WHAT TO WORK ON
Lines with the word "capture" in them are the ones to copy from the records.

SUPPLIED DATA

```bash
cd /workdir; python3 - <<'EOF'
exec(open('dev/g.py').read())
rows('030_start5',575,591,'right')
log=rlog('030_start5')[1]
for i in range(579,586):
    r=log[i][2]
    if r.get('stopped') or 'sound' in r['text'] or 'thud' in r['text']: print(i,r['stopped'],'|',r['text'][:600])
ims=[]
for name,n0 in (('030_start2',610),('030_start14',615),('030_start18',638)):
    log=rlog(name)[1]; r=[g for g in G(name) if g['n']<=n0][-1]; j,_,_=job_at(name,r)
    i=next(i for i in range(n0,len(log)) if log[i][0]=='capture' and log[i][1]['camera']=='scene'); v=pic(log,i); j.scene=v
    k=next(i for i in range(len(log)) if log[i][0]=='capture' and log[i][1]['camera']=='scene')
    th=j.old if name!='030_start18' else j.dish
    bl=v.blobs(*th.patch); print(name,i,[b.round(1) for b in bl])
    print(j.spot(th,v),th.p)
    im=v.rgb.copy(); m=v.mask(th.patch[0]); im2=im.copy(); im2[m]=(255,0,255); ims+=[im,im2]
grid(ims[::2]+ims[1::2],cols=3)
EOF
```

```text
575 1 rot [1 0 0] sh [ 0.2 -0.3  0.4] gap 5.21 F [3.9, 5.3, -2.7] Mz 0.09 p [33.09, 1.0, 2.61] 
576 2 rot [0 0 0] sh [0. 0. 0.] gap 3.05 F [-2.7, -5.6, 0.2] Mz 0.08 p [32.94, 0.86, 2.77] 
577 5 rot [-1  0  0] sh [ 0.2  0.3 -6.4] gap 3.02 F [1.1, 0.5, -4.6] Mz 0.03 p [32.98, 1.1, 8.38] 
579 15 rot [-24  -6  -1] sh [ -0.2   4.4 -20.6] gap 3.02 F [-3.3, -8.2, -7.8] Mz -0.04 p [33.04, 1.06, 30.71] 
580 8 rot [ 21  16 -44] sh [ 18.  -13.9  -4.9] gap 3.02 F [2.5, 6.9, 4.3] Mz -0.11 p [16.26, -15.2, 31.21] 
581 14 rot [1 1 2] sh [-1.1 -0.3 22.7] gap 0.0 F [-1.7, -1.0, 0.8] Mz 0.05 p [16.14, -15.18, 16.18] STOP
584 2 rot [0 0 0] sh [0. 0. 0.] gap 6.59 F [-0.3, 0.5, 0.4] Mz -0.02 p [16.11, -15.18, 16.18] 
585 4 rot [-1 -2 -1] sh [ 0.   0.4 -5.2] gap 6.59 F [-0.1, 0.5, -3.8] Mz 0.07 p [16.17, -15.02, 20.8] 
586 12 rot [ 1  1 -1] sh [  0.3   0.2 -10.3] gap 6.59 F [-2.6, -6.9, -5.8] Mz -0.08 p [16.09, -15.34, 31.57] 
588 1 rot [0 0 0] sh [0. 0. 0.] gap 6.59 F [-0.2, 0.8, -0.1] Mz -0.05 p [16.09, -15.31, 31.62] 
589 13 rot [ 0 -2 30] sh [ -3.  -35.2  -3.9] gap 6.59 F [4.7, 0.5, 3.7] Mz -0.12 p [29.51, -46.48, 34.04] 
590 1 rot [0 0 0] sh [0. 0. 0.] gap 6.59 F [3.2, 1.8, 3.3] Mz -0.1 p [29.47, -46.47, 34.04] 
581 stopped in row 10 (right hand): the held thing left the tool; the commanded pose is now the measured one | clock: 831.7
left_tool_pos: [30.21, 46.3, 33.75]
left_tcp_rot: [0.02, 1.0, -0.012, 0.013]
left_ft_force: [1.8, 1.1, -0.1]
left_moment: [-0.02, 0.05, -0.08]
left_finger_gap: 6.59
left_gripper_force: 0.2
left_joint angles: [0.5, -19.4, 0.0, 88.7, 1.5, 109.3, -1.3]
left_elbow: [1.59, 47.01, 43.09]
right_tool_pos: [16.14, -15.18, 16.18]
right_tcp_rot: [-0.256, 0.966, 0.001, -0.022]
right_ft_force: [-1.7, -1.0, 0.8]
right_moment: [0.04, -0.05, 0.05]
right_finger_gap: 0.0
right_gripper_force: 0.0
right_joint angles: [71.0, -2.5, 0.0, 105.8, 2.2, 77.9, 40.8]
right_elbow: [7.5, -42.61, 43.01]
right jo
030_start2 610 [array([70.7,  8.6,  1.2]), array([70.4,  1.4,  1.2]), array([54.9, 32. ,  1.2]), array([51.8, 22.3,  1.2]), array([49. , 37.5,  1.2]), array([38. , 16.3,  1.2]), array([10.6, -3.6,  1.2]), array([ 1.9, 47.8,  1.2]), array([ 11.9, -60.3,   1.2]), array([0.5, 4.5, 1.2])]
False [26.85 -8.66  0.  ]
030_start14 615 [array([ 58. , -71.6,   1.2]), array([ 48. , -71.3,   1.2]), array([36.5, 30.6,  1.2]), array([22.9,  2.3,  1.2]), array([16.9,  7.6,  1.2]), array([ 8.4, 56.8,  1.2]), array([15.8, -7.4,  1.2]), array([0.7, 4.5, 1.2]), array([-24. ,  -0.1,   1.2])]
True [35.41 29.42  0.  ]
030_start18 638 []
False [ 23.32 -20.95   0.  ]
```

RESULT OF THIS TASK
    i=next(i for i in range(n0,len(log)) if log[i][0]=='capture' and log[i][1]['camera']=='scene'); v=pic(log,i); j.scene=v
    k=next(i for i in range(len(log)) if log[i][0]=='capture' and log[i][1]['camera']=='scene')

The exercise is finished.